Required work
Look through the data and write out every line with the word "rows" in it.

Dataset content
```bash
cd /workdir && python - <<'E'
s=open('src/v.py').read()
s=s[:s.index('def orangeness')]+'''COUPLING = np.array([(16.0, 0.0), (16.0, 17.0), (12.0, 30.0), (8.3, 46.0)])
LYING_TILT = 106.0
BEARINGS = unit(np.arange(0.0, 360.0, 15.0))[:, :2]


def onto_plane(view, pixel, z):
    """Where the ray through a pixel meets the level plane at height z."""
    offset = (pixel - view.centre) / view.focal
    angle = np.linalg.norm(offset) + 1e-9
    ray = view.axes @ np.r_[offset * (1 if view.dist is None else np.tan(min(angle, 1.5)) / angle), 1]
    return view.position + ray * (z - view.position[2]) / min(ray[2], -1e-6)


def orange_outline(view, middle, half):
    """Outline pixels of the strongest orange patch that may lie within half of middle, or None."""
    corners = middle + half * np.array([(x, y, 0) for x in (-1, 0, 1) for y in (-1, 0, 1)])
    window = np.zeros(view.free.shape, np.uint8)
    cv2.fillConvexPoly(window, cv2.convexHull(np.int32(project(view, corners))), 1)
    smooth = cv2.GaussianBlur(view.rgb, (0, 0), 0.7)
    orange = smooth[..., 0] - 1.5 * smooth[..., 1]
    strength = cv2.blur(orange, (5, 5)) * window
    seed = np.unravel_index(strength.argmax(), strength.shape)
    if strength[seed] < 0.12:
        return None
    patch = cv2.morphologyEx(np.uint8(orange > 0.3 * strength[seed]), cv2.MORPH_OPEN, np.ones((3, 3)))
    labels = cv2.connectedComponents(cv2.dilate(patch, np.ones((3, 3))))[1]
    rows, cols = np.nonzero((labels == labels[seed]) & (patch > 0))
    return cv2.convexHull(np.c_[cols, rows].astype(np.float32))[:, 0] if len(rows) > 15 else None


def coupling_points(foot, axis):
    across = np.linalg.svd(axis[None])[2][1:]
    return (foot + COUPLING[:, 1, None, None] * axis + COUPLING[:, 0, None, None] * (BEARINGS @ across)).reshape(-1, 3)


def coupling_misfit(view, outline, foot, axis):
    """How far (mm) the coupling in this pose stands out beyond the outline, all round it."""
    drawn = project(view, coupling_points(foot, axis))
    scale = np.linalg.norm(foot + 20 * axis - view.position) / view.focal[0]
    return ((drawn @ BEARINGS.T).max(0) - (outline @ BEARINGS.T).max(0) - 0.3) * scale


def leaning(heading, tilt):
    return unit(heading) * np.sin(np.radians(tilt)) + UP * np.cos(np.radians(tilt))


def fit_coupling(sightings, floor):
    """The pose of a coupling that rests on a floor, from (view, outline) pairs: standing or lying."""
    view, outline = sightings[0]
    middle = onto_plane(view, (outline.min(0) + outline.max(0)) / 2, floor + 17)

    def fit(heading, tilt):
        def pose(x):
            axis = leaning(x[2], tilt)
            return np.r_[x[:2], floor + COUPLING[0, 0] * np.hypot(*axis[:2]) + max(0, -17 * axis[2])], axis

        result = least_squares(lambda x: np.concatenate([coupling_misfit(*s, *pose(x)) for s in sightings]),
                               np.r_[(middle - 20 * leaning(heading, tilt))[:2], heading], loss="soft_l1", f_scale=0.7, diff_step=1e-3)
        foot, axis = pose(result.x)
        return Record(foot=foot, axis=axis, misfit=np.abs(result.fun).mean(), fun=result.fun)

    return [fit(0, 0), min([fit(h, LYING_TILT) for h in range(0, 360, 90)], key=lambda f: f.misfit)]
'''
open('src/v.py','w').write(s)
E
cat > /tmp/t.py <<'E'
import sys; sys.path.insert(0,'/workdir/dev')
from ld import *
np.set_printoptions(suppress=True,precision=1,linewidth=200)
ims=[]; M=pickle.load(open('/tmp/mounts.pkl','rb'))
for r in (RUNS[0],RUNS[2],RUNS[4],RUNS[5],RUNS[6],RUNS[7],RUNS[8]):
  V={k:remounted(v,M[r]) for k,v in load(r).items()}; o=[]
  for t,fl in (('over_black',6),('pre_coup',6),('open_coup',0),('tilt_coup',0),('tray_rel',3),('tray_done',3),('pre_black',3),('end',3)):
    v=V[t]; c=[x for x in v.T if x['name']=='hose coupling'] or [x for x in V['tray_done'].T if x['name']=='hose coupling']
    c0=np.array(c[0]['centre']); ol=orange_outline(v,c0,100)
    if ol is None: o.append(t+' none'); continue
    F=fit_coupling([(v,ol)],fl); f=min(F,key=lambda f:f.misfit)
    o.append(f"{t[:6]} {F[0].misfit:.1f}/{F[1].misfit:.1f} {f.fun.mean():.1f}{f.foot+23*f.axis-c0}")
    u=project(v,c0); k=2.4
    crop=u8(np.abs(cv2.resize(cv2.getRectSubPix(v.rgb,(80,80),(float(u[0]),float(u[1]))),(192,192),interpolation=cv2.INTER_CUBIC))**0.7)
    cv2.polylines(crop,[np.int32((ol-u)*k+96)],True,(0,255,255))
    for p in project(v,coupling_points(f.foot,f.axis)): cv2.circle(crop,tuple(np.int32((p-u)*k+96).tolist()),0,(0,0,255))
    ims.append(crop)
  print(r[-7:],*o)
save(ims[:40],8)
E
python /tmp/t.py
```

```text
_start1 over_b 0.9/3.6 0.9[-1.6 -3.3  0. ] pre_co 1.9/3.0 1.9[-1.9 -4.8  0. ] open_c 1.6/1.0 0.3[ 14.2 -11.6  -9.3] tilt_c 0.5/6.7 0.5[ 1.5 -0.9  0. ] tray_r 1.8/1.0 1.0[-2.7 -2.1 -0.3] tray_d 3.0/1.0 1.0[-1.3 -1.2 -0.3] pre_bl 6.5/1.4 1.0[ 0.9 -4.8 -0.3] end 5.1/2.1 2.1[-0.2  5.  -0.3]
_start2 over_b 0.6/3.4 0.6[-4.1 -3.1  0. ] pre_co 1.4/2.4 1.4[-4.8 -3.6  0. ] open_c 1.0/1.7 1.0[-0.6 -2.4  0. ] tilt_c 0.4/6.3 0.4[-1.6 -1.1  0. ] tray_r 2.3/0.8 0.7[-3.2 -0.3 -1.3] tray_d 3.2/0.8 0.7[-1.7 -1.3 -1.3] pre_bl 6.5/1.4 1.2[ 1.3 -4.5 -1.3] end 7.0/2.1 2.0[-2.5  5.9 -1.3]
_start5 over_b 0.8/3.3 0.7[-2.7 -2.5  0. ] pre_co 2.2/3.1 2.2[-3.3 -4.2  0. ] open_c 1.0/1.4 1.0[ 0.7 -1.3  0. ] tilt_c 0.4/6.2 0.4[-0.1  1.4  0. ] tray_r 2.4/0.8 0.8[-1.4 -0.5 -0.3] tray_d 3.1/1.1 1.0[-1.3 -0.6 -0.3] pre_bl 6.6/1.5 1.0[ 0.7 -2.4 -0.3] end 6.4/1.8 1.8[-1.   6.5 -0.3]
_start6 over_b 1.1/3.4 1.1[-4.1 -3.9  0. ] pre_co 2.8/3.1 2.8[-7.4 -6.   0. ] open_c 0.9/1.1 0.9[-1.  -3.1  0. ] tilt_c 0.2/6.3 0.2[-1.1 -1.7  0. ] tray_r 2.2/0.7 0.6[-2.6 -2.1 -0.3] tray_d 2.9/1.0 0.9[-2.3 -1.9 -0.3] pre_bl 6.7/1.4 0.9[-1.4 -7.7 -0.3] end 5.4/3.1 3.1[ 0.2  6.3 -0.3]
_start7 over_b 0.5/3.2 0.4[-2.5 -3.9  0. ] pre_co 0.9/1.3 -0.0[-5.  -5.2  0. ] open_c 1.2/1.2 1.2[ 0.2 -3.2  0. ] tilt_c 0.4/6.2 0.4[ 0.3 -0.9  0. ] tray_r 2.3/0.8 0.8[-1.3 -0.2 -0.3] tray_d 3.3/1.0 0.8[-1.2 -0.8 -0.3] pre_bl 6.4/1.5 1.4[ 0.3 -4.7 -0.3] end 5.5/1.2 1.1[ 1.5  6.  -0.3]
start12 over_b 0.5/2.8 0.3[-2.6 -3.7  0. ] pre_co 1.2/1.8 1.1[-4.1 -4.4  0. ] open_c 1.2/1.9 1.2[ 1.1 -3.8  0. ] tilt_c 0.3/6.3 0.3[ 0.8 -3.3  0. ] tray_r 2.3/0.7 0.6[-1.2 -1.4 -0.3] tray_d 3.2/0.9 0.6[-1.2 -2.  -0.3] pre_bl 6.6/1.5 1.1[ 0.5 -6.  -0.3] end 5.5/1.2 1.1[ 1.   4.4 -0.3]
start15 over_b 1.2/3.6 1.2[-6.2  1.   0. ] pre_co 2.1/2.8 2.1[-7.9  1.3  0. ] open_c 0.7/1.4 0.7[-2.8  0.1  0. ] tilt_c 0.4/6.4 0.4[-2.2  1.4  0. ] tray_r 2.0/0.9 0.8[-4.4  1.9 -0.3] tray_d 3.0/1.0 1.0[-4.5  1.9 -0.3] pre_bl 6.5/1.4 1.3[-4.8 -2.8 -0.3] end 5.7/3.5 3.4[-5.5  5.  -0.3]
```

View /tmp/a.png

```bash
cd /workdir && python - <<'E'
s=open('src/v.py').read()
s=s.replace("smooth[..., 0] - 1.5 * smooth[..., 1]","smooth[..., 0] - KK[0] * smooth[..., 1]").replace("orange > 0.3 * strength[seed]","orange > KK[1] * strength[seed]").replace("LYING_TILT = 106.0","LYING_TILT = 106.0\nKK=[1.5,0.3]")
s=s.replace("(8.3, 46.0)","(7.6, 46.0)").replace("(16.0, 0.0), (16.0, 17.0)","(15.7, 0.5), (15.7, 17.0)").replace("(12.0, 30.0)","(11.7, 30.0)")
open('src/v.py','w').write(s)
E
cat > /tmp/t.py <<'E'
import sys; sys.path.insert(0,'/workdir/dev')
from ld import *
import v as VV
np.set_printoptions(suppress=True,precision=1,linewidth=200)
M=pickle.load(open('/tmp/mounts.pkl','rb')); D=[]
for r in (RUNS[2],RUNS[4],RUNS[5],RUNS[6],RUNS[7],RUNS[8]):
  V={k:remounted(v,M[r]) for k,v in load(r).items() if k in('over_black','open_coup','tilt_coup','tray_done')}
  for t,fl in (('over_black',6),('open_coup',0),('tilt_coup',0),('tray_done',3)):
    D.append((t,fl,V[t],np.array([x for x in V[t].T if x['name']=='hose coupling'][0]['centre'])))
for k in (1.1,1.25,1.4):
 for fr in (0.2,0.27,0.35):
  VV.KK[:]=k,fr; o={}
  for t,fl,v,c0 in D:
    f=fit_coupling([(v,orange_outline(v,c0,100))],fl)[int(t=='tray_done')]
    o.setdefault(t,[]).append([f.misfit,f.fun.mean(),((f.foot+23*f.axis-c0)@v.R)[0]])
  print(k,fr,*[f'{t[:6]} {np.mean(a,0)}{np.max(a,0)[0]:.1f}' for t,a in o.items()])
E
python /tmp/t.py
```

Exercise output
    rows, cols = np.nonzero((labels == labels[seed]) & (patch > 0))
    return cv2.convexHull(np.c_[cols, rows].astype(np.float32))[:, 0] if len(rows) > 15 else None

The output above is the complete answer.